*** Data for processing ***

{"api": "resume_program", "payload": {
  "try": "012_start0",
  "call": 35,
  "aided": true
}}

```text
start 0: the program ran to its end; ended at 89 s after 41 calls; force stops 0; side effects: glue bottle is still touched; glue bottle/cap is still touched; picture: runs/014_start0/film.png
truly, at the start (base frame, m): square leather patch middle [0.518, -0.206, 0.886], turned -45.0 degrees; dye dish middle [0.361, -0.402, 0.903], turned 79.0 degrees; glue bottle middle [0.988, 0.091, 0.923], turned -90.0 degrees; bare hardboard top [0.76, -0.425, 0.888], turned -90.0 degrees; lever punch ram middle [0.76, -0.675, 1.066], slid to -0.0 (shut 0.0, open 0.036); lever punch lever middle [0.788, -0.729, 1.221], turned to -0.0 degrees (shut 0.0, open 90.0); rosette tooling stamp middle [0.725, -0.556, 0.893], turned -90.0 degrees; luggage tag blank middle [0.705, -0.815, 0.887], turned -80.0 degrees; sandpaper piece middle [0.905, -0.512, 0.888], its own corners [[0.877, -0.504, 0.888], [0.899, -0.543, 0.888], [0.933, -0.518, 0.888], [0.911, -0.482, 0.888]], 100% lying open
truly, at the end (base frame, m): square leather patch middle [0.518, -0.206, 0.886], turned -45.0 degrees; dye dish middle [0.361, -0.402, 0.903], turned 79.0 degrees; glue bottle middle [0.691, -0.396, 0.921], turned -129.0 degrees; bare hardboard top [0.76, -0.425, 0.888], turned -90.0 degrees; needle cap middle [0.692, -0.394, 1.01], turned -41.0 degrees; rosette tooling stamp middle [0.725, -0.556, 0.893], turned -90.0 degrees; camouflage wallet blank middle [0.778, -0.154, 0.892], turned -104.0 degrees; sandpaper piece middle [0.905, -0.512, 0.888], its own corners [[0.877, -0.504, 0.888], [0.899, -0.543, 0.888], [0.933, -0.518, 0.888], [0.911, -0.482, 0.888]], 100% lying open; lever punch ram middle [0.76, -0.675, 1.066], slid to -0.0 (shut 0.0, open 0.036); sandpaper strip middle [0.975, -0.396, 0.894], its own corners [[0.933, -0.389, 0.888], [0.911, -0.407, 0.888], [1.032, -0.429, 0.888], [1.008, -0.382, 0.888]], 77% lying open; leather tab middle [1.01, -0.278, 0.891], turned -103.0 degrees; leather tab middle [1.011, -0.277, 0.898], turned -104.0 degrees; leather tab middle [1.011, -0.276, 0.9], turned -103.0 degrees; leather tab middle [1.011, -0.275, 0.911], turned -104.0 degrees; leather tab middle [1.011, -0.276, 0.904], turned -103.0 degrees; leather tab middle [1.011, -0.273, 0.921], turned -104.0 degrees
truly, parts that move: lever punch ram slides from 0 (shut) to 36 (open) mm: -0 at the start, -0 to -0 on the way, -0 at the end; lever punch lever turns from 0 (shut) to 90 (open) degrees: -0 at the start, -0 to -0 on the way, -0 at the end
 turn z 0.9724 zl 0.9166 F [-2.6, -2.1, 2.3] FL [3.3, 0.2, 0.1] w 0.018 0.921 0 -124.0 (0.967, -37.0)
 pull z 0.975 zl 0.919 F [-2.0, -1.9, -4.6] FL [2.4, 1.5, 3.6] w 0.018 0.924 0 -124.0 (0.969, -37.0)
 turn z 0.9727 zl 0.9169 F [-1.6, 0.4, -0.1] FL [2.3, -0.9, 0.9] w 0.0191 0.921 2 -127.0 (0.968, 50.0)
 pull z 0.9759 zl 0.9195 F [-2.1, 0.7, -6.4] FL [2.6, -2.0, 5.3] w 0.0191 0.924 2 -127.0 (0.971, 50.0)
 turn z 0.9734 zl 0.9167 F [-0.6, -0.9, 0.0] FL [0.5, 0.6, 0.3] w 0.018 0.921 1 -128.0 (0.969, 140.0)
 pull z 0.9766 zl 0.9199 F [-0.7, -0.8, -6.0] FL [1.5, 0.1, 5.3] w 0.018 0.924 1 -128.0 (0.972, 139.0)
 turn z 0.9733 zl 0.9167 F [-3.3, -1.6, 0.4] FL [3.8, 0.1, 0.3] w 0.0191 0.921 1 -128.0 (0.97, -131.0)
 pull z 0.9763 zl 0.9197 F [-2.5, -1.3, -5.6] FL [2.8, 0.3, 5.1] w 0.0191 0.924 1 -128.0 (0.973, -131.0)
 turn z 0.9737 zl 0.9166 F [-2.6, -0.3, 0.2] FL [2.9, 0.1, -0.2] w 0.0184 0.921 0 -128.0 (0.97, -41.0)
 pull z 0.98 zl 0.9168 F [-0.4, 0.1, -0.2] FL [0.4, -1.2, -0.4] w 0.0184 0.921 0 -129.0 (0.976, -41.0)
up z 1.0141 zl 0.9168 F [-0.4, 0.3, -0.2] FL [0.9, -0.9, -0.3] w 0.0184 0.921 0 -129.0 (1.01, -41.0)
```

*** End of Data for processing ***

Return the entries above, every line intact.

{"api": "resume_program", "payload": {
  "try": "012_start0",
  "call": 35,
  "aided": true
}}

```text
start 0: the program ran to its end; ended at 89 s after 41 calls; force stops 0; side effects: glue bottle is still touched; glue bottle/cap is still touched; picture: runs/014_start0/film.png
truly, at the start (base frame, m): square leather patch middle [0.518, -0.206, 0.886], turned -45.0 degrees; dye dish middle [0.361, -0.402, 0.903], turned 79.0 degrees; glue bottle middle [0.988, 0.091, 0.923], turned -90.0 degrees; bare hardboard top [0.76, -0.425, 0.888], turned -90.0 degrees; lever punch ram middle [0.76, -0.675, 1.066], slid to -0.0 (shut 0.0, open 0.036); lever punch lever middle [0.788, -0.729, 1.221], turned to -0.0 degrees (shut 0.0, open 90.0); rosette tooling stamp middle [0.725, -0.556, 0.893], turned -90.0 degrees; luggage tag blank middle [0.705, -0.815, 0.887], turned -80.0 degrees; sandpaper piece middle [0.905, -0.512, 0.888], its own corners [[0.877, -0.504, 0.888], [0.899, -0.543, 0.888], [0.933, -0.518, 0.888], [0.911, -0.482, 0.888]], 100% lying open
truly, at the end (base frame, m): square leather patch middle [0.518, -0.206, 0.886], turned -45.0 degrees; dye dish middle [0.361, -0.402, 0.903], turned 79.0 degrees; glue bottle middle [0.691, -0.396, 0.921], turned -129.0 degrees; bare hardboard top [0.76, -0.425, 0.888], turned -90.0 degrees; needle cap middle [0.692, -0.394, 1.01], turned -41.0 degrees; rosette tooling stamp middle [0.725, -0.556, 0.893], turned -90.0 degrees; camouflage wallet blank middle [0.778, -0.154, 0.892], turned -104.0 degrees; sandpaper piece middle [0.905, -0.512, 0.888], its own corners [[0.877, -0.504, 0.888], [0.899, -0.543, 0.888], [0.933, -0.518, 0.888], [0.911, -0.482, 0.888]], 100% lying open; lever punch ram middle [0.76, -0.675, 1.066], slid to -0.0 (shut 0.0, open 0.036); sandpaper strip middle [0.975, -0.396, 0.894], its own corners [[0.933, -0.389, 0.888], [0.911, -0.407, 0.888], [1.032, -0.429, 0.888], [1.008, -0.382, 0.888]], 77% lying open; leather tab middle [1.01, -0.278, 0.891], turned -103.0 degrees; leather tab middle [1.011, -0.277, 0.898], turned -104.0 degrees; leather tab middle [1.011, -0.276, 0.9], turned -103.0 degrees; leather tab middle [1.011, -0.275, 0.911], turned -104.0 degrees; leather tab middle [1.011, -0.276, 0.904], turned -103.0 degrees; leather tab middle [1.011, -0.273, 0.921], turned -104.0 degrees
truly, parts that move: lever punch ram slides from 0 (shut) to 36 (open) mm: -0 at the start, -0 to -0 on the way, -0 at the end; lever punch lever turns from 0 (shut) to 90 (open) degrees: -0 at the start, -0 to -0 on the way, -0 at the end
 turn z 0.9724 zl 0.9166 F [-2.6, -2.1, 2.3] FL [3.3, 0.2, 0.1] w 0.018 0.921 0 -124.0 (0.967, -37.0)
 pull z 0.975 zl 0.919 F [-2.0, -1.9, -4.6] FL [2.4, 1.5, 3.6] w 0.018 0.924 0 -124.0 (0.969, -37.0)
 turn z 0.9727 zl 0.9169 F [-1.6, 0.4, -0.1] FL [2.3, -0.9, 0.9] w 0.0191 0.921 2 -127.0 (0.968, 50.0)
 pull z 0.9759 zl 0.9195 F [-2.1, 0.7, -6.4] FL [2.6, -2.0, 5.3] w 0.0191 0.924 2 -127.0 (0.971, 50.0)
 turn z 0.9734 zl 0.9167 F [-0.6, -0.9, 0.0] FL [0.5, 0.6, 0.3] w 0.018 0.921 1 -128.0 (0.969, 140.0)
 pull z 0.9766 zl 0.9199 F [-0.7, -0.8, -6.0] FL [1.5, 0.1, 5.3] w 0.018 0.924 1 -128.0 (0.972, 139.0)
 turn z 0.9733 zl 0.9167 F [-3.3, -1.6, 0.4] FL [3.8, 0.1, 0.3] w 0.0191 0.921 1 -128.0 (0.97, -131.0)
 pull z 0.9763 zl 0.9197 F [-2.5, -1.3, -5.6] FL [2.8, 0.3, 5.1] w 0.0191 0.924 1 -128.0 (0.973, -131.0)
 turn z 0.9737 zl 0.9166 F [-2.6, -0.3, 0.2] FL [2.9, 0.1, -0.2] w 0.0184 0.921 0 -128.0 (0.97, -41.0)
 pull z 0.98 zl 0.9168 F [-0.4, 0.1, -0.2] FL [0.4, -1.2, -0.4] w 0.0184 0.921 0 -129.0 (0.976, -41.0)
up z 1.0141 zl 0.9168 F [-0.4, 0.3, -0.2] FL [0.9, -0.9, -0.3] w 0.0184 0.921 0 -129.0 (1.01, -41.0)
```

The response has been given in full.